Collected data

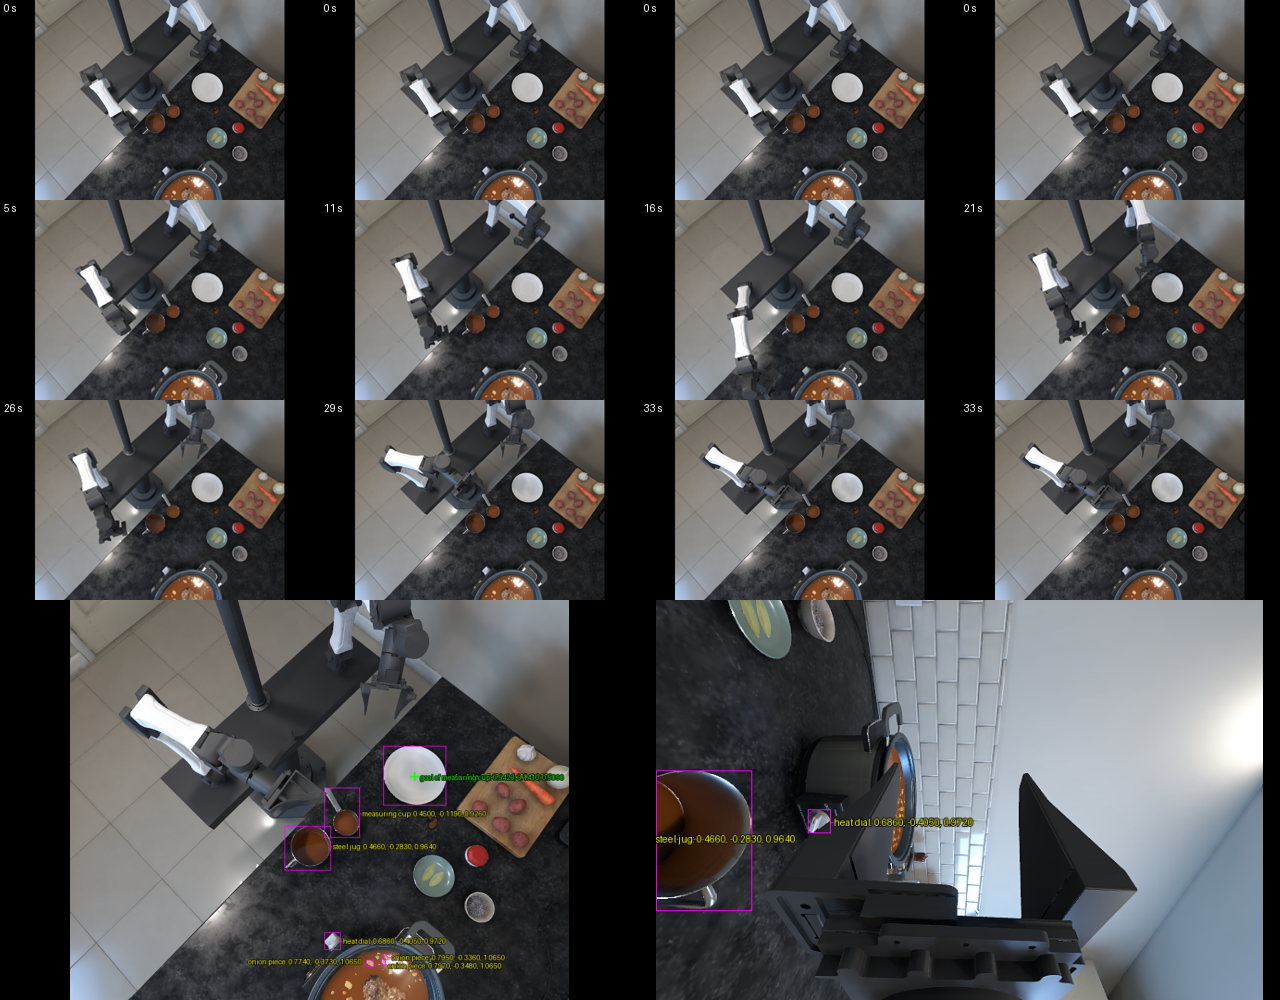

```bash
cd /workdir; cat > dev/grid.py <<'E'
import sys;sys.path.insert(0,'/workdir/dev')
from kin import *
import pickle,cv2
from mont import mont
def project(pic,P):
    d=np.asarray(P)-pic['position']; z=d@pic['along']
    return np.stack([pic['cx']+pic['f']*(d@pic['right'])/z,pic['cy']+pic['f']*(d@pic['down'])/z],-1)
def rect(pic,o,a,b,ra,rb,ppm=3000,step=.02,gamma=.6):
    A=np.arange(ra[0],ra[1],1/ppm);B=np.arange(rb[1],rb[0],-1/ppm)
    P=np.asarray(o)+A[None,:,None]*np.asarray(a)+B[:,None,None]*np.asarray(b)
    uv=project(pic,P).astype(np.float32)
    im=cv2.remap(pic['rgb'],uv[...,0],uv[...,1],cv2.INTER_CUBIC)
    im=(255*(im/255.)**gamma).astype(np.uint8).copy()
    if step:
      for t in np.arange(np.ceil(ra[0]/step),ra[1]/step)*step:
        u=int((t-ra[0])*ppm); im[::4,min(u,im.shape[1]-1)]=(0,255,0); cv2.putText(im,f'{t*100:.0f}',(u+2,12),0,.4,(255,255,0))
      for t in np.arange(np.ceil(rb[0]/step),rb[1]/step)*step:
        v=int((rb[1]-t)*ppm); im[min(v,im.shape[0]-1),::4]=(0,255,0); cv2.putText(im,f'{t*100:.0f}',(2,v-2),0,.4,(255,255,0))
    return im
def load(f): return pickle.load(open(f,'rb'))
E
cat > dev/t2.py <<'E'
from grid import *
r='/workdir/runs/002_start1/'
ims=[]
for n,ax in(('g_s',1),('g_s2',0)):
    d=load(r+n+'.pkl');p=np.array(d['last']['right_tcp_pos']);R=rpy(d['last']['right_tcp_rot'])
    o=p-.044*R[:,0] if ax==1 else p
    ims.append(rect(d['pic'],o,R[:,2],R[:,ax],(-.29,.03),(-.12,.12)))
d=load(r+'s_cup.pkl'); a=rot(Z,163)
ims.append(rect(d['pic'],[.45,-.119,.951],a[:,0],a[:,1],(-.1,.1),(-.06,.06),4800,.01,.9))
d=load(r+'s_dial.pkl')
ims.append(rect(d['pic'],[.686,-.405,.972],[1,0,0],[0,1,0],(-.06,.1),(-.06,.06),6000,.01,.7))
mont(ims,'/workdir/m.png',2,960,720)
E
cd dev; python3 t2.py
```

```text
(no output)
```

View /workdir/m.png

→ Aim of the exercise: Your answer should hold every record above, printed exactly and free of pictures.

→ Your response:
```bash
cd /workdir; cat > dev/grid.py <<'E'
import sys;sys.path.insert(0,'/workdir/dev')
from kin import *
import pickle,cv2
from mont import mont
def project(pic,P):
    d=np.asarray(P)-pic['position']; z=d@pic['along']
    return np.stack([pic['cx']+pic['f']*(d@pic['right'])/z,pic['cy']+pic['f']*(d@pic['down'])/z],-1)
def rect(pic,o,a,b,ra,rb,ppm=3000,step=.02,gamma=.6):
    A=np.arange(ra[0],ra[1],1/ppm);B=np.arange(rb[1],rb[0],-1/ppm)
    P=np.asarray(o)+A[None,:,None]*np.asarray(a)+B[:,None,None]*np.asarray(b)
    uv=project(pic,P).astype(np.float32)
    im=cv2.remap(pic['rgb'],uv[...,0],uv[...,1],cv2.INTER_CUBIC)
    im=(255*(im/255.)**gamma).astype(np.uint8).copy()
    if step:
      for t in np.arange(np.ceil(ra[0]/step),ra[1]/step)*step:
        u=int((t-ra[0])*ppm); im[::4,min(u,im.shape[1]-1)]=(0,255,0); cv2.putText(im,f'{t*100:.0f}',(u+2,12),0,.4,(255,255,0))
      for t in np.arange(np.ceil(rb[0]/step),rb[1]/step)*step:
        v=int((rb[1]-t)*ppm); im[min(v,im.shape[0]-1),::4]=(0,255,0); cv2.putText(im,f'{t*100:.0f}',(2,v-2),0,.4,(255,255,0))
    return im
def load(f): return pickle.load(open(f,'rb'))
E
cat > dev/t2.py <<'E'
from grid import *
r='/workdir/runs/002_start1/'
ims=[]
for n,ax in(('g_s',1),('g_s2',0)):
    d=load(r+n+'.pkl');p=np.array(d['last']['right_tcp_pos']);R=rpy(d['last']['right_tcp_rot'])
    o=p-.044*R[:,0] if ax==1 else p
    ims.append(rect(d['pic'],o,R[:,2],R[:,ax],(-.29,.03),(-.12,.12)))
d=load(r+'s_cup.pkl'); a=rot(Z,163)
ims.append(rect(d['pic'],[.45,-.119,.951],a[:,0],a[:,1],(-.1,.1),(-.06,.06),4800,.01,.9))
d=load(r+'s_dial.pkl')
ims.append(rect(d['pic'],[.686,-.405,.972],[1,0,0],[0,1,0],(-.06,.1),(-.06,.06),6000,.01,.7))
mont(ims,'/workdir/m.png',2,960,720)
E
cd dev; python3 t2.py
```

```text
(no output)
```

View /workdir/m.png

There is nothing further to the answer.